| Summary | National Percentile | Rank vs Metro |
|---|---|---|
| Housing | 86th | Best |
| Demographics | 53rd | Fair |
| Amenities | 69th | Best |
Multifamily Valuation
| Property Details | |
|---|---|
| Address | 9331 Musselman Dr, Atascadero, CA, 93422, US |
| Region / Metro | Atascadero |
| Year of Construction | 1989 |
| Units | 36 |
| Transaction Date | 2009-06-01 |
| Transaction Price | $3,150,000 |
| Buyer | --- |
| Seller | Prentiss Michael E and Andrea M |
9331 Musselman Dr Atascadero Multifamily Opportunity
Neighborhood fundamentals point to durable renter demand and high occupancy, according to WDSuite’s CRE market data, with metrics measured for the surrounding neighborhood rather than the property. Investors may find stable performance supported by a high-cost ownership market and a deep renter base.
Located in Atascadero within the San Luis Obispo–Paso Robles metro, the surrounding neighborhood rates in the top quartile among 81 metro neighborhoods for overall performance (A rating). Neighborhood occupancy is strong and ranks 10th of 81, placing it in the top quartile locally, which supports expectations for leasing stability at nearby assets; this refers to neighborhood occupancy, not the subject property.
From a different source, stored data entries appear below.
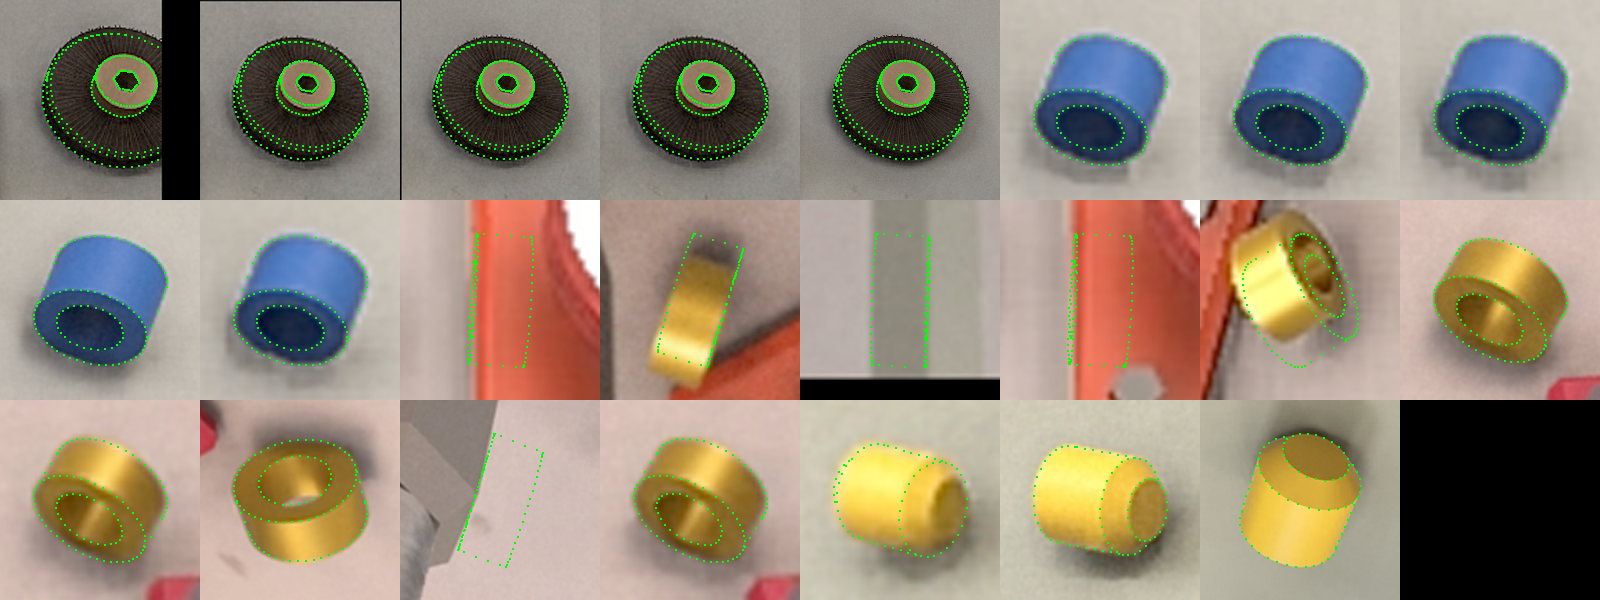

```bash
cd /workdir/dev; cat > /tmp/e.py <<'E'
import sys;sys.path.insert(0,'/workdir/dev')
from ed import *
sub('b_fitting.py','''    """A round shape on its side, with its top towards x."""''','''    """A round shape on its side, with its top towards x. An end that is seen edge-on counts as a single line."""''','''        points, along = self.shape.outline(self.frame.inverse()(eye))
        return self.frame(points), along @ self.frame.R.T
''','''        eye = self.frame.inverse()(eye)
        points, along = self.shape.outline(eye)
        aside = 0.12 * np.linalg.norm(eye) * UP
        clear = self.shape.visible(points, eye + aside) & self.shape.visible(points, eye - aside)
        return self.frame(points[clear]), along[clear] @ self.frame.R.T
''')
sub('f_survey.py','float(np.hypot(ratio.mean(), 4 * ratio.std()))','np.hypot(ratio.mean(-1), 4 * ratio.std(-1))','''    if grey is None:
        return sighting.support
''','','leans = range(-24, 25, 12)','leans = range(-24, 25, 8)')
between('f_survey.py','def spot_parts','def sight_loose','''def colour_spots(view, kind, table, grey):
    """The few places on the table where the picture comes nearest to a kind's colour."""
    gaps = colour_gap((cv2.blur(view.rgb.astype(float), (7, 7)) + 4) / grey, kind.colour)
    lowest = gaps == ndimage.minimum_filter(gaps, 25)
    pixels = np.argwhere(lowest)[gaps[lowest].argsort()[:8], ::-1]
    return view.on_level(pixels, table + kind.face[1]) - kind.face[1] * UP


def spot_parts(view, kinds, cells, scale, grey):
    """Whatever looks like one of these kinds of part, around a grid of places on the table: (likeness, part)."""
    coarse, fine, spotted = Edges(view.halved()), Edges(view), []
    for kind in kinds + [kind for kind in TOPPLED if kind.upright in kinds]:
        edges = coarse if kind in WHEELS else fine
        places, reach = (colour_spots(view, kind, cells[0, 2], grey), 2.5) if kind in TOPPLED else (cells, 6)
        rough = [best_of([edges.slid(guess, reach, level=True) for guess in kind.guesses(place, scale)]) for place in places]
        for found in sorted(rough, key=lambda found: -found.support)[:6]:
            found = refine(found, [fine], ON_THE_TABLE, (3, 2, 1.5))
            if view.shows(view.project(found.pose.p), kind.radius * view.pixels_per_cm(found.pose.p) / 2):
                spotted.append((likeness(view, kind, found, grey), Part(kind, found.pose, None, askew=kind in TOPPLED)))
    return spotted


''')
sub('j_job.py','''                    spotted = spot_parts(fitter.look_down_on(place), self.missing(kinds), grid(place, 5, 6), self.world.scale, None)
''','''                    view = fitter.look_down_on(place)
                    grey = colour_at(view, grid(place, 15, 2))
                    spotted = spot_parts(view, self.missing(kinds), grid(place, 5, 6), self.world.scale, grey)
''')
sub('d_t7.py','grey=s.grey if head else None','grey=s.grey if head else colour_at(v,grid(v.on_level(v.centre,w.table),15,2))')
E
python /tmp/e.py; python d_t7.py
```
Daily-life amenities are a relative strength: restaurants, groceries, and cafes rank competitively (each near the top of the metro distribution), translating to convenient access that can aid resident retention. Park access is limited relative to peers (lowest rank in the metro), which may modestly temper lifestyle appeal for some tenant segments, but proximity to shops, pharmacies, and services helps offset that for many renters.
Renter-occupied housing accounts for a comparatively high share of neighborhood units (top-tier renter concentration in the metro), indicating a deep tenant base for multifamily. Median contract rents in the neighborhood sit in a higher national percentile, while the rent-to-income ratio trends near manageable territory for many households; for investors, this suggests the need for thoughtful lease management to balance pricing power with retention. Neighborhood home values are elevated versus national norms, a high-cost ownership context that tends to reinforce reliance on multifamily housing and support occupancy.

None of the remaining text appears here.